13 Février 2013 , Rédigé par Frédéric Delorca Publié dans #Colonialisme-impérialisme, #Proche-Orient

Pas terrible les infos de ce jours. Des reliquats des années 2000 qui tournent en bras de fer aux quatre coins du monde :

 

L'Agence russe d'exportation d'armements (Rosoboronexport) livre des systèmes de défense antiaérienne à la Syrie, apprend-on dans la presse russe aujourd'hui. Sans doute une conséquence du raid israélien.

 

La Corée du Nord effectue un essai nucléaire. Moscou, tout en condamnant, fait remarquer à juste titre qu'on n'en serait pas là si Washington n'avait cessé de menacer ce pays (et d'autres "Etats voyous").

 

CSONU.jpgAu Mali les islamistes se sont infiltrés à Gao en traversant le Niger à la faveur de l'obscurité, les insurgés ont combattu toute la journée de dimanche les troupes maliennes et françaises, preuve que le scénario que j'envisageais (un retrait de la France avant même la reconquête des montagnes du Nord-Est) n'est même plus envisageable puisque l'arrière de la ligne de front n'est pas sécurisé. Vraiment mauvaise pioche pour la France.

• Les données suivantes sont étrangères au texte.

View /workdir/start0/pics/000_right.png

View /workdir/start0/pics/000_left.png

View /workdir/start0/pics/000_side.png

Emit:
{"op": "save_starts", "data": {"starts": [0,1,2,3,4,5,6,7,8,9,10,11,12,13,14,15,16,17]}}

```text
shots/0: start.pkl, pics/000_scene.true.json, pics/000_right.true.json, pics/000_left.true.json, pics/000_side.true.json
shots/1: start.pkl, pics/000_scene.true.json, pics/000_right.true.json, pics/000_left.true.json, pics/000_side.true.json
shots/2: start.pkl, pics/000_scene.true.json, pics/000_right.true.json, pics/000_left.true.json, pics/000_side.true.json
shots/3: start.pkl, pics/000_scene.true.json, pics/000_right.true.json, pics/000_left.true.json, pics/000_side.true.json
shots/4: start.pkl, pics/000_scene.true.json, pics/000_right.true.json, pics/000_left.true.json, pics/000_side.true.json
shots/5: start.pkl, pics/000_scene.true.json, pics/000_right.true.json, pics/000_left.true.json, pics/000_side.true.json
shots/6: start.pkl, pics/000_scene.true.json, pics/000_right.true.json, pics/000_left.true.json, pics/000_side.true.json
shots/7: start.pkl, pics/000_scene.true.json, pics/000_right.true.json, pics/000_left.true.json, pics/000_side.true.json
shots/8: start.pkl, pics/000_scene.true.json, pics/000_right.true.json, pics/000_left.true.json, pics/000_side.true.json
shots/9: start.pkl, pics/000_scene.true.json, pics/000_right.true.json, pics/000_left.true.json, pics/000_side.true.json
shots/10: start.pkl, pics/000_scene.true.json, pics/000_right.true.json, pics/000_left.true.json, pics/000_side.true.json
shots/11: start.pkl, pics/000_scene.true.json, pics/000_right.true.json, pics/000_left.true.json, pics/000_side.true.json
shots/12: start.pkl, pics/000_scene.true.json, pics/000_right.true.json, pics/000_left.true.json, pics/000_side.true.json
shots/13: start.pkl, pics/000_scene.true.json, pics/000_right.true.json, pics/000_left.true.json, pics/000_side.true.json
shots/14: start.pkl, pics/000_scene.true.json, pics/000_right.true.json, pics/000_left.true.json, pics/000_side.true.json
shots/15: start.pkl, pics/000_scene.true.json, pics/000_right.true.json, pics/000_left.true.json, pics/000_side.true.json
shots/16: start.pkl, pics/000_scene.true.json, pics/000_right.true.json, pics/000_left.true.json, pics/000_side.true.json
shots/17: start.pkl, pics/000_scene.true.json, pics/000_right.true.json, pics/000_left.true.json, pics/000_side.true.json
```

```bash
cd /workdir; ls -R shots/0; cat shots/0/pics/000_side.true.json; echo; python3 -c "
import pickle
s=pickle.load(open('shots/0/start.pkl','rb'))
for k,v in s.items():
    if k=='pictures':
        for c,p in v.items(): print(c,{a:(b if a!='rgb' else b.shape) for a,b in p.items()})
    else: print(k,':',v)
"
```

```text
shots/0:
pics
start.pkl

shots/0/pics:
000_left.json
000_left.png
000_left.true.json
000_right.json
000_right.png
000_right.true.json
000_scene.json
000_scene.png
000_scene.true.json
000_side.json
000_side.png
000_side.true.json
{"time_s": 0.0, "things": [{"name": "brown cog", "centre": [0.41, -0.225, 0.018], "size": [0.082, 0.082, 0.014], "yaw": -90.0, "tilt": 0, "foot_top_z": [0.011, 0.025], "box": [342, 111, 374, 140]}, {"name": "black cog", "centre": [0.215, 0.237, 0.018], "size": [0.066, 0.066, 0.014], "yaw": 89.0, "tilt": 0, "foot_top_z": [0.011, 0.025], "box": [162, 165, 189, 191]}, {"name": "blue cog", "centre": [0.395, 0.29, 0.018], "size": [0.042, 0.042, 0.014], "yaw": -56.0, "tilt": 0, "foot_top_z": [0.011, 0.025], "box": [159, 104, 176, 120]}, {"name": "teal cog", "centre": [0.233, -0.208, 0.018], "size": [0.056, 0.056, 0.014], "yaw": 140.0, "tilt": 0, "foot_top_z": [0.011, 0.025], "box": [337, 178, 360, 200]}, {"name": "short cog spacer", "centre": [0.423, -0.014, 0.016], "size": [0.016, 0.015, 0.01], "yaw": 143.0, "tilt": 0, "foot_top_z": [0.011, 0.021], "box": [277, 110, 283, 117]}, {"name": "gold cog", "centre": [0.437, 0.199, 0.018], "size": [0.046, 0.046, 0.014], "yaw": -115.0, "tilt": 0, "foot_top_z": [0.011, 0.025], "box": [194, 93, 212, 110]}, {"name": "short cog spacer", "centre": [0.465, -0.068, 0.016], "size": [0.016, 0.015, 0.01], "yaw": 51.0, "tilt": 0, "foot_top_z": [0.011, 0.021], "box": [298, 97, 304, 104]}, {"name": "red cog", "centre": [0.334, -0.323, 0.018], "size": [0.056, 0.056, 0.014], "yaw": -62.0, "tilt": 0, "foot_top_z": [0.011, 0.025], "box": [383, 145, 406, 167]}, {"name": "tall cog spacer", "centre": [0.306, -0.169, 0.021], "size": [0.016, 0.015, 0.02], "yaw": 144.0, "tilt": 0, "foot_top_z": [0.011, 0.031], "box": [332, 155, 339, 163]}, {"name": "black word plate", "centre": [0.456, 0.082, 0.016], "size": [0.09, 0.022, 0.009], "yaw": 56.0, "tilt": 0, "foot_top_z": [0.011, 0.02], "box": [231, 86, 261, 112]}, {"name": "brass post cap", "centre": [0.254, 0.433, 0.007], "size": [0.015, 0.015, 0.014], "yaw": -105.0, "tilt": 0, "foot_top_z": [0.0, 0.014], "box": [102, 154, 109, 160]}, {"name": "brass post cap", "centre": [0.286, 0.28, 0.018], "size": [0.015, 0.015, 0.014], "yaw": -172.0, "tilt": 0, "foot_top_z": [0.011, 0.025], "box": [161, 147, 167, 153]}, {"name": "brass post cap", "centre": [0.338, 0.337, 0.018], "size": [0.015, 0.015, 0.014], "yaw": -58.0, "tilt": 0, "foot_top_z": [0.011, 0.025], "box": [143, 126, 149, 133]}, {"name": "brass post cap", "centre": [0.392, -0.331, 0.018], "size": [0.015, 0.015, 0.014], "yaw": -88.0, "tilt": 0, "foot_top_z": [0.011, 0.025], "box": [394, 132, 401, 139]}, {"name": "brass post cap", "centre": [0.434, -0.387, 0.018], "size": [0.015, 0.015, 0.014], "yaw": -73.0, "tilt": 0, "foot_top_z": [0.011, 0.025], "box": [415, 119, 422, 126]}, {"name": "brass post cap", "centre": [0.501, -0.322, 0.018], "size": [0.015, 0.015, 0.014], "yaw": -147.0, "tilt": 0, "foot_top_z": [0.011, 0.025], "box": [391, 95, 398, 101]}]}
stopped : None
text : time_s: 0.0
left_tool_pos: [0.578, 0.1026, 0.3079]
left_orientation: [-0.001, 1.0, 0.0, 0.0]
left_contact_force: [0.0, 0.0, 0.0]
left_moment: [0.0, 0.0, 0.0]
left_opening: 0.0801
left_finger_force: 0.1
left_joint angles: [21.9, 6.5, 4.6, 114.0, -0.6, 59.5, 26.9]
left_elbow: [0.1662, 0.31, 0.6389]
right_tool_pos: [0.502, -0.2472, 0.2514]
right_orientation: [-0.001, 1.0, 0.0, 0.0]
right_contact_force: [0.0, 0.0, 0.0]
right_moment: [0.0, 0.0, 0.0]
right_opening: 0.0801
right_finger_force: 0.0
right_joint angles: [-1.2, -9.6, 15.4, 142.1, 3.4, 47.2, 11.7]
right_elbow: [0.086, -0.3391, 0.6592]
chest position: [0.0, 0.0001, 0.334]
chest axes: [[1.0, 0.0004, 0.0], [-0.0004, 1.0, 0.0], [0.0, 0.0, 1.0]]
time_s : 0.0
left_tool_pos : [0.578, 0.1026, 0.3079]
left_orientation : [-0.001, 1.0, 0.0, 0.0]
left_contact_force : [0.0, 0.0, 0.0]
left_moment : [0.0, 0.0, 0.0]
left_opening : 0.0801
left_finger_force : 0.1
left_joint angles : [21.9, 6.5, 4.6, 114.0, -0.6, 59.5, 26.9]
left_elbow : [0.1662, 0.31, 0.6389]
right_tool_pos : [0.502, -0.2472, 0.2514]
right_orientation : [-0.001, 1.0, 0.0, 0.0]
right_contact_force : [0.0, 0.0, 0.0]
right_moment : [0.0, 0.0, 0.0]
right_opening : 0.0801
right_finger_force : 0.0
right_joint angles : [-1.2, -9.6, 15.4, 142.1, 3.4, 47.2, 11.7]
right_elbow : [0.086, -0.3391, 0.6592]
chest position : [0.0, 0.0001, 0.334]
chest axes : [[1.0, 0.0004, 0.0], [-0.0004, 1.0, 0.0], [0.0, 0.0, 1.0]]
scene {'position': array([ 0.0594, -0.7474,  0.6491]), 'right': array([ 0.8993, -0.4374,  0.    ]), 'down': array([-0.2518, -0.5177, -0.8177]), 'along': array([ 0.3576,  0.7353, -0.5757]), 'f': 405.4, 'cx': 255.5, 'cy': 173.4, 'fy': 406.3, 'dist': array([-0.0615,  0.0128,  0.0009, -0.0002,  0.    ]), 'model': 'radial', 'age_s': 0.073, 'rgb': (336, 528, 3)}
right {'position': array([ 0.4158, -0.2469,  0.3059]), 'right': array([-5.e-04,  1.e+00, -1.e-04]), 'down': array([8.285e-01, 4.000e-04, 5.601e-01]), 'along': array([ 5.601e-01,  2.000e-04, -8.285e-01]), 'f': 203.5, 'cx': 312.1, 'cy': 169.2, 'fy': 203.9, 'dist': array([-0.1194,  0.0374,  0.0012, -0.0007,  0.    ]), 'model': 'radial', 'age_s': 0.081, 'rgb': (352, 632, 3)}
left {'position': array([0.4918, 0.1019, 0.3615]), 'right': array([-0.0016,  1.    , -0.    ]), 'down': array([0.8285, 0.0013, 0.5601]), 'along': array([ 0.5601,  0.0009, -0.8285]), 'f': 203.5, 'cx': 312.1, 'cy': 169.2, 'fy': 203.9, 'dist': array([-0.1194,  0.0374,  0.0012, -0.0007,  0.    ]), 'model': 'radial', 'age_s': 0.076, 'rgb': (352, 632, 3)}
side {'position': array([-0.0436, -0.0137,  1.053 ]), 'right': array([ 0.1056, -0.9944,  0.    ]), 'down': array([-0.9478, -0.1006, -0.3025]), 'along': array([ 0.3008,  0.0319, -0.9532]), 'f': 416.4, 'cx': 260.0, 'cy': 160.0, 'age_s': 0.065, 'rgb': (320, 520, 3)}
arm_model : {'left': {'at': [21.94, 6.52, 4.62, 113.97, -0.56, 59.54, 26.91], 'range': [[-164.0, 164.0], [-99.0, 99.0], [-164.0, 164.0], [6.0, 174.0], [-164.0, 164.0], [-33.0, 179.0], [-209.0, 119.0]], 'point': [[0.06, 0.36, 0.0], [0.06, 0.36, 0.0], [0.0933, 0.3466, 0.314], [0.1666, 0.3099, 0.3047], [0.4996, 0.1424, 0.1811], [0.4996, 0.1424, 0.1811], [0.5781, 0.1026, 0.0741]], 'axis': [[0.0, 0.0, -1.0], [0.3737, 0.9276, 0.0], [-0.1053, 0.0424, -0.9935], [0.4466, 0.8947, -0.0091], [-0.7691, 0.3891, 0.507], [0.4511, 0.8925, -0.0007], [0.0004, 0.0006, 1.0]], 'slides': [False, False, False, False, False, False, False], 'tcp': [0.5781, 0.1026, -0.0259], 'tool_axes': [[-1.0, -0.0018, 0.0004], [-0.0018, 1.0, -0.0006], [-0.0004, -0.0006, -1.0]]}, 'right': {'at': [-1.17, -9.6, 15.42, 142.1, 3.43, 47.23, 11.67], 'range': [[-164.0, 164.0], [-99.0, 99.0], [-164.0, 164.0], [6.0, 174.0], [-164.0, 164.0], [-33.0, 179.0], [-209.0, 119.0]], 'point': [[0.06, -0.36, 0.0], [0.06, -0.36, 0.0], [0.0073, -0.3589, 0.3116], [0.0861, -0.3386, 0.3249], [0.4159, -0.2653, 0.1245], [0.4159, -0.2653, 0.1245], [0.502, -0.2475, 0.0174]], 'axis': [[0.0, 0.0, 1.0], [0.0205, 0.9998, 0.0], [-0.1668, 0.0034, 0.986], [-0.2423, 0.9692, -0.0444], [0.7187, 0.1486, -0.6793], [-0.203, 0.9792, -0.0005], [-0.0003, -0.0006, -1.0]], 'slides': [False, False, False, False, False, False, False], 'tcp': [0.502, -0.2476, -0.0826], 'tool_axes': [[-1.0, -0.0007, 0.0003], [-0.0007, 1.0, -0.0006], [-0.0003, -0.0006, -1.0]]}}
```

Où en est le projet d'interposition des forces africaines ? Si j'étais M. Hollande je pense que j'investirais davantage sur le dialogue bilatéral avec les seuls pays à même de fournir des contingents pour sécuriser le Mali : les trois puissances militaires que sont le Nigéria, l'Afrique du Sud et l'Angola. Ou peut-être même, si nécessaire, avec la Russie, qui avait proposé ses avions de transports de troupes. Bon le revers de la médaille nous le connaissons : quand on partage le fardeau il faut aussi partager les ressources : et donc l'uranium du Niger, il faudrait aussi songer à le partager... Et les mouvements progressistes maliens, quelle stratégie alternative proposent-ils pour reconquérir leur souveraineté, aussi bien face aux islamistes, que face à la CEDEAO et à la France ?

 

Apparemment sécuriser une zone menacée par des islamistes n'est pas une tâche insurmontable. L'ennui est qu'on ne sait jamais ce qui se produira quand les occupants se seront retirés. L'Afghanistan est typique de cette problématique. En ce moment les Américains l'occupent avec 68 000 hommes, et jurent que les forces afghanes assurent 90 % des opérations militaires (on aimerait pouvoir en dire autant des forces maliennes). Obama promet d'en retirer 34 000 d'ici février 2014. Ce qui n'en laisserait que 34 000 pour contrôler le pays pendant l'élection présidentielle d'avril, puis quelques milliers en 2015, mais il semble que beaucoup de généraux ne croient pas que 34 000 hommes suffisent pour sauver le régime de Karzaï... Là comme ailleurs l'Occident cherche à sauver les meubles, à un coût qu'il peut de moins en moins payer. Et personne ne se prépare mentalement au grand rééquilibrage du partage des ressources auquel il faudra bien songer quand Paris, Londres, Washington devront partager avec Moscou, Pékin, Prétoria et Brasilia le coût de la répression des milices rebelles sur tous les continents...

 

Je voyais récemment une étude sur le gaz de schiste réalisée par un think tank américain qui concluait approximativement "grâce au gaz de schiste les USA alliés à l'Australie reprendront un jour le leadership mondial" (car ces deux pays seraient les plus gros détenteurs de réserve). On ne peut jamais exclure qu'une nouvelle donne au niveau des matières naturelles ou des technologies inverse soudainement les rapports de forces, mais pour l'heure on est encore loin du compte...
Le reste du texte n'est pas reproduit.